Adherence Strategies: No shows: Expanding the concept of adherence
No shows: Expanding the concept of adherence
Medication adherence is tied to medical attendance
For too long medication adherence has been studied and viewed from the narrow perspective of how many and how frequently patients take their antiretroviral medications, an expert says.
While HIV clinicians and researchers intuitively know that patients who fail to show up for medical appointments also have greater health problems and medication adherence issues, too few interventions and studies address this issue.
"We need to try to expand the scope of what we consider when we think about adherence," says Thomas P. Giordano, MD, MPH, an assistant professor of medicine at Baylor College of Medicine in Houston, TX. Giordano's research found that HIV patients who fail to show up for medical appointments have poorer survival with HIV infection.1
"Adherence has to do with having an effective linkage to care after diagnosis, and it's related to keeping doctors' appointments and not having prolonged gaps in care," Giordano explains. "All of those are important predictors to medication adherence and survival."
This is why it's important that any adherence program include support for improving medical care retention, he notes.
Since people who abuse substances, have psychiatric disease, or struggle with socioeconomic issues, such as transportation and housing problems, often have more difficulty with meeting doctors' appointments, then some resources must focus on helping patients overcome these obstacles, Giordano says.
Also, researchers need to devote more time to studying retention in care issues, he says.
"The literature around that concept is light years behind where adherence to medication is," Giordano says. "There are no randomized studies about improving retention in care that have been published yet."
There are some studies underway, and there are many applications that have been submitted to conduct such research, but there isn't anything available at present, he adds.
Part of the problem is that the focus on HIV adherence evolved over the past two decades as drugs became more potent and increasingly available.
"When highly-active antiretroviral therapy (HAART) came out in the mid-1990s, it was made available to the sickest patients, who were in care," Giordano says. "Then we figured out how to use it most effectively and realized in the late 1990s that adherence was critically important."
So it's been only within the last decade that the HIV community has focused on medication adherence.
"There was some early recognition that retention in care was a problem, but it's really taken off in the last few years," Giordano says. "So we're trying to come up with ways to address that problem."
Using the Veterans Administration Immunology Case Registry, which draws on electronic medical records of nearly 60,000 HIV-infected patients cared for by the VA, Giordano's study analyzed retention in care and HIV disease progression.1
More than one-third of the more than 2,600 HIV-infected men included in the study had not received VA care for at least three months.
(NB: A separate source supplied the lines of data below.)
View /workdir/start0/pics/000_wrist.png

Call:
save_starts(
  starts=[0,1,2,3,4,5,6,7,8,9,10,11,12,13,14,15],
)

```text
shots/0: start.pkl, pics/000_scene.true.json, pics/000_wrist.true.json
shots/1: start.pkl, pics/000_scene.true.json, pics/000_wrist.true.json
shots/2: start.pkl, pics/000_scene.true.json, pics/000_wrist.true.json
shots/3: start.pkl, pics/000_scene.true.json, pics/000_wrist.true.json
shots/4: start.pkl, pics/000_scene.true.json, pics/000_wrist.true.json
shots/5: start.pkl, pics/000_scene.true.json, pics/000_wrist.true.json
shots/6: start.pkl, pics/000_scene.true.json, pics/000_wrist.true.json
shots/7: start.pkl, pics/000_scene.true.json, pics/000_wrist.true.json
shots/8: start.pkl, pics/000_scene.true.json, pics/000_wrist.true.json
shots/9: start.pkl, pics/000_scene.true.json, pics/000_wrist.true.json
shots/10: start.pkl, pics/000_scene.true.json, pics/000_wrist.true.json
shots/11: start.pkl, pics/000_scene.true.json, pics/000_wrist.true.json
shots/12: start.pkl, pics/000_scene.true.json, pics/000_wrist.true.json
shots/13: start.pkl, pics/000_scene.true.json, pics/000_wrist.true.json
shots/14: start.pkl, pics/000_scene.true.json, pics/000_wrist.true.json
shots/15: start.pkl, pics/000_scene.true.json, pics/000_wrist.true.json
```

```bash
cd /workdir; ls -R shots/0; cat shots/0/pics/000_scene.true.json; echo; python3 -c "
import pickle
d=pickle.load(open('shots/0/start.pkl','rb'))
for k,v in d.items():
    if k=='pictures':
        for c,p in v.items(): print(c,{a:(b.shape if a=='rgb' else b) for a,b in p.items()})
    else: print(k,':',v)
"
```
Those out of care for as little as three months in their first year of antiretroviral therapy had worse survival, which was adjusted for age, CD4 cell count, HIV concentration, hepatitis C co-infection, and other comorbid conditions.1
"This study was done using VA data from across the nation, so that's pretty good data," Giordano says.
Although many investigators and clinicians will say that they expected these types of results, their intuition was not based on a body of research showing the connection to HIV outcomes and HIV care retention because this hasn't been the focus of previous adherence and outcomes research, he notes.
"People who are not in care are really hard to study because they're not showing up," Giordano says. "And how do you show that people who aren't in care are doing poorly?"
This is where the VA data is unique because it shows good survival data even when patients weren't using the VA health care system regularly, he adds.
The next step is for researchers and clinicians to start thinking about adherence in the global sense of a patient's entire HIV care and support, Giordano says.
"Our whole way of thinking about how to treat HIV is centered around what drugs to use and how do we get people to adhere better to these drugs, and people who are not on drugs are sort of missing from the equation," he says. "If you want to improve outcomes, then we need people who should be on the medications to be on them."
And one way to do this may be to look at the whole HIV care delivery system and find ways to make it easier to get people into care and to stay in care, Giordano says.
Reference
- Giordano TP, Gifford AL, White Jr. AC, et al. Retention in care: a challenge to survival with HIV infection. CID. 2007;44(1):1493-1499.